Àquela época, quaisquer doenças ou desconfortos, simples ou graves, agudos ou
crônicos exacerbados levavam para aquele pronto–socorro doentes de Fortaleza, e
até de estados vizinhos. Os plantões tornavam-se assim verdadeiros cursos de
medicina de urgência, ou, quando menos prementes, de cuidados emergenciais.
Sobressaiam os traumatismos em geral, as facadas, as lesões por armas de fogo,
os vômitos c/s dores abdominais por colecistite (inflamação de vesícula
biliar), pancreatite, e apendicite, esta ilustrando 50% dos casos do chamado
abdome agudo. As obstruções intestinais de natureza variada. O edema súbito dos
pulmões, a insuficiência coronariana abrupta (infarto ou enfarte do miocárdio),
os acidentes encefálicos, como o vascular cerebral, as crises instantes
(subitâneas) de asma, anginas do peito (dor torácica precordial e do ombro
esquerdo) ou orofaringeanas.
Lá
também registravam-se os abscessos, as histerias, estas neuroses com
manifestações corporais sem causas aparentes, equivalentes ao chamado
pitiatismo, ou pit. São de pronta resolução com aspiração de amoníaco, ou “flor
de maçã” como se diz no jargão dos médicos socorristas. Eventualmente lá
compareciam casos de tétano, “dordolho”, e até “Tunga penetrans”, ou “bicho – de – pé” (na minha experiência nesses
anos lembro-me bem destes exemplos).
Transcorria
tranquilo aquele expediente noturno. Chovia. Pelas 3h30 da madrugada o
cirurgião foi acordado do seu leve cochilo para atender a uma moreninha trazida
pela ambulância. Desfalecida, suando em profusão, extremamente pálida,
apresentava pressão arterial diastólica (a mínima) de 4mmHg. A anamnese
(história clínica) recente sugeria prenhez ectópica rota, i.e., gravidez
desenvolvendo-se fora do útero (numa trompa), portanto rompida, sangrando
profusamente.
A
punção do fundo de saco reto – vaginal corroborou o diagnóstico. Impunha-se a
laparotomia (abertura cirúrgica da cavidade abdominal) imediata. Acordando, o
anestesista contraindicou a operação alegando a baixa pressão arterial.

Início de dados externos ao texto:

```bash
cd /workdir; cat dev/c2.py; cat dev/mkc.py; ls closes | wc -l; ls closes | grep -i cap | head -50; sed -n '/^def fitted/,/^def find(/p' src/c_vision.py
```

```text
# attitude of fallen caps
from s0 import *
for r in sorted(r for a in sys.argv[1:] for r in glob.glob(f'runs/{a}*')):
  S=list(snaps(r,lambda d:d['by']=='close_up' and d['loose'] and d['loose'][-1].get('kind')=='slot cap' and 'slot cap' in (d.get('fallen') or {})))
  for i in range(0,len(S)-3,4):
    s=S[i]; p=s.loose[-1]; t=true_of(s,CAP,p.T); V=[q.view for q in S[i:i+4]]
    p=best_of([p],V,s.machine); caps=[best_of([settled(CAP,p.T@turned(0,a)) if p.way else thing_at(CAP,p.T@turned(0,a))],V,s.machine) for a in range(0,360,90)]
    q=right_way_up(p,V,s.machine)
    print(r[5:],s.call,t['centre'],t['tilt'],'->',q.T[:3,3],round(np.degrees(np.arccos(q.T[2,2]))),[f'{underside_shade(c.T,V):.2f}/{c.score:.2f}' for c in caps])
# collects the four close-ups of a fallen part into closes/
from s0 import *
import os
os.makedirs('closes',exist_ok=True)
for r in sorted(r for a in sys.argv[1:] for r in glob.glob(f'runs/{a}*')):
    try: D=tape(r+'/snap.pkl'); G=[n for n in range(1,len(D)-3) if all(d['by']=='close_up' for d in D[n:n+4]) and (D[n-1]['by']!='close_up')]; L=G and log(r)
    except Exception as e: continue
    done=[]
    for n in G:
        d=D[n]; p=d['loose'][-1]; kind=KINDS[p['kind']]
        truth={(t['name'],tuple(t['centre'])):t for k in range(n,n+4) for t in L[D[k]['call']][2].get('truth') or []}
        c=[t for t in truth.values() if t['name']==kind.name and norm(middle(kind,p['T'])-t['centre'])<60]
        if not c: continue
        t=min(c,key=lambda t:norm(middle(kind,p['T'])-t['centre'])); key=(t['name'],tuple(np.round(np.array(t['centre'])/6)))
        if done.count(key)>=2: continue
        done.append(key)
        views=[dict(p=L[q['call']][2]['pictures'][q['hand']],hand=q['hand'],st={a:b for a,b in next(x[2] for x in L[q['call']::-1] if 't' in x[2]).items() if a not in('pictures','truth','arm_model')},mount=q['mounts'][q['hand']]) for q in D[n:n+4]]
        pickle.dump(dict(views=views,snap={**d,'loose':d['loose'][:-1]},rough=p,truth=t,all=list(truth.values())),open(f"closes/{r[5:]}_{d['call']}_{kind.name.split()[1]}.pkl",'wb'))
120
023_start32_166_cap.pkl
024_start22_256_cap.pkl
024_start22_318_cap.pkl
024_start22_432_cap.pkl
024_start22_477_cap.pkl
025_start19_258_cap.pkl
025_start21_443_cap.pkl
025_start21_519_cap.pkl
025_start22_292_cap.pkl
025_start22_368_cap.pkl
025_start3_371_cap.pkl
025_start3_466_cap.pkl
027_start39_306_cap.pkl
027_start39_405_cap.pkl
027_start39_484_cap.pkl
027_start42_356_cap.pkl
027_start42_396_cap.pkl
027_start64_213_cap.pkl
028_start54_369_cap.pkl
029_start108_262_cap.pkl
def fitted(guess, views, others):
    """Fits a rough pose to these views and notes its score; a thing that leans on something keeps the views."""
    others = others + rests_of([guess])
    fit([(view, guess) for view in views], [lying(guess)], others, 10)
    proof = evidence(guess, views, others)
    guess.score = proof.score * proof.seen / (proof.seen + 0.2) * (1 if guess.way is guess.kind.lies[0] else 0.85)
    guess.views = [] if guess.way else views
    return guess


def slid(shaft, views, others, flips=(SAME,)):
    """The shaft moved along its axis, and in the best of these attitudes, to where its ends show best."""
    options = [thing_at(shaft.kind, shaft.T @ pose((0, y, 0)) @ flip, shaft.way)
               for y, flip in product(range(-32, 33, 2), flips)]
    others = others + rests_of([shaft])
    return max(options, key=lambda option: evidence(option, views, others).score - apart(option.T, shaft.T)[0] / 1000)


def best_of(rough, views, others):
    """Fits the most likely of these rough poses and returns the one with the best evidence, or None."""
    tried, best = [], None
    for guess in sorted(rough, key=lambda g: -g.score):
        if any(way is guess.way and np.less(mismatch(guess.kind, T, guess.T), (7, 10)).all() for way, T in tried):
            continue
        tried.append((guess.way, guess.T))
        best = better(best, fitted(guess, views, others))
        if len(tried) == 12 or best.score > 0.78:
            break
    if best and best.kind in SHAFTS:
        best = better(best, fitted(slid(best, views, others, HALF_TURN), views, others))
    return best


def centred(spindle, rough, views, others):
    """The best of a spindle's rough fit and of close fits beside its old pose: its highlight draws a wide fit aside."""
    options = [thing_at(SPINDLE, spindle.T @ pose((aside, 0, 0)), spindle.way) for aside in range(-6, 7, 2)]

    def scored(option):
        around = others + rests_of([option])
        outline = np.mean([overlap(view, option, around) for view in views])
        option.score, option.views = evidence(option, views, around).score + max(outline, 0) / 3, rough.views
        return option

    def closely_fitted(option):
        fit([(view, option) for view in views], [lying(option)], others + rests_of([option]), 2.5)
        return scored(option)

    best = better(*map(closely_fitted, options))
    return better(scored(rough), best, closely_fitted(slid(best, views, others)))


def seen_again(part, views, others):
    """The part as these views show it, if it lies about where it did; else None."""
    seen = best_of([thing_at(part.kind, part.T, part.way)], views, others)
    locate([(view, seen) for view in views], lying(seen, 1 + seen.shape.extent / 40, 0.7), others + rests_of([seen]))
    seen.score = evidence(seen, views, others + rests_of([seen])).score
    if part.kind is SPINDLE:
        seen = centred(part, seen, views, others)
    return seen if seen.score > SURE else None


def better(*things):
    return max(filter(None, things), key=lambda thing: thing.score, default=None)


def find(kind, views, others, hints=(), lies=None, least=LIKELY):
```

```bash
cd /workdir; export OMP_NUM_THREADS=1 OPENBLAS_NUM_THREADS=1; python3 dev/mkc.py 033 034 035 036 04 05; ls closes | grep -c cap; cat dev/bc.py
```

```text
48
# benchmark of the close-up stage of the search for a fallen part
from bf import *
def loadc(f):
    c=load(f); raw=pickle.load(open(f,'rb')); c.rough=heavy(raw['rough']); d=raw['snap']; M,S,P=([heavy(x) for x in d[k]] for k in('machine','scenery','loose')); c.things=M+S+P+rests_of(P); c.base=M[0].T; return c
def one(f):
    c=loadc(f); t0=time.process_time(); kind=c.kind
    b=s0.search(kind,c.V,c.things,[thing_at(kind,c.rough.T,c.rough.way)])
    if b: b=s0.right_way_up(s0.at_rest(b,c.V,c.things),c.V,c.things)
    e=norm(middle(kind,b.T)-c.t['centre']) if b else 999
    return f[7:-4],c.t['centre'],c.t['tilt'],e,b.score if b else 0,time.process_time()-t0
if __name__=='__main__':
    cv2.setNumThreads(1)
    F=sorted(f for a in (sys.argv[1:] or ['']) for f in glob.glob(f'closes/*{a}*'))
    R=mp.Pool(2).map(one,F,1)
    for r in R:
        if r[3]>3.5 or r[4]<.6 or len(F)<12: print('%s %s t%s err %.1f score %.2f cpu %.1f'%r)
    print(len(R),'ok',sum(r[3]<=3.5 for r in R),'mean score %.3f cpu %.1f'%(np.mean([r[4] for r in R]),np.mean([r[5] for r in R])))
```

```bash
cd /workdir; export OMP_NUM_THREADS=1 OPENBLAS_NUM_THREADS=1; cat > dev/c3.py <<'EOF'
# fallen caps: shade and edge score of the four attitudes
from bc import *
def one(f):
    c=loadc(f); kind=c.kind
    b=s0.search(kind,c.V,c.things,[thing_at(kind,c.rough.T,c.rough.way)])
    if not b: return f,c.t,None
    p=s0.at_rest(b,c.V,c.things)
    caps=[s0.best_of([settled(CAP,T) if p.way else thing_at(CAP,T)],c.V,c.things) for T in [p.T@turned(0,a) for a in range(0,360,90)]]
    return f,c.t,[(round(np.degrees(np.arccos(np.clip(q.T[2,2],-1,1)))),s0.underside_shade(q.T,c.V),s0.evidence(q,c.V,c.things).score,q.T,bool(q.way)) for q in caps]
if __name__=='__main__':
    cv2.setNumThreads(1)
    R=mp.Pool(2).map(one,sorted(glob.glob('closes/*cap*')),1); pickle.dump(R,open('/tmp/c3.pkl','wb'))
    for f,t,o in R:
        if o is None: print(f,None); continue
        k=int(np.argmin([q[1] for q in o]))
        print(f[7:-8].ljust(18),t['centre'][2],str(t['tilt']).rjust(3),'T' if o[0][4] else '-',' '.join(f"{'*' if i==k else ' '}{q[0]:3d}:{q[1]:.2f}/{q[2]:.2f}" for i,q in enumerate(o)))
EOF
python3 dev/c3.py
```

Enquanto o sangue jorrava no abdome da moribunda, ao telefone instamos com os
dois chefes do bocejante anestesista, os quais contudo não conseguiram
demove-lo de tão temerária hesitação. Resolvi então operar com anestesia local
(sinalgan). Durante a aspiração do copioso sangramento abdominal, subitamente
faltou energia elétrica. Contudo, sob a luz de duas lanternas, conseguimos
descobrir a artéria culpada. Deus ainda não queria aquela paciente de volta.
Pinçado e ligado aquele vaso, fechamos a doente, concluindo a operação.
Anos
depois, umas das copeiras da Santa Casa da Misericórdia me indagou o nome e
recordamos aquele incidente. Era a mesma moreninha daquela noite de chuva e
sangue. Quanto ao anestesista, há muito tornara-se-me ultra disponível,
solícito, após termos lhe operado da fimose (postectomia, ou circuncisão),
assim preparando seu enxoval de noivo. Ao que parece, curei-o também da “paresse”,
como dizem os franceses!
(*) Médico,
ex-presidente e atual secretário geral da Academia Cearense de Letras.
Fonte: O Povo,
Opinião, de 29/4/2015. p.8.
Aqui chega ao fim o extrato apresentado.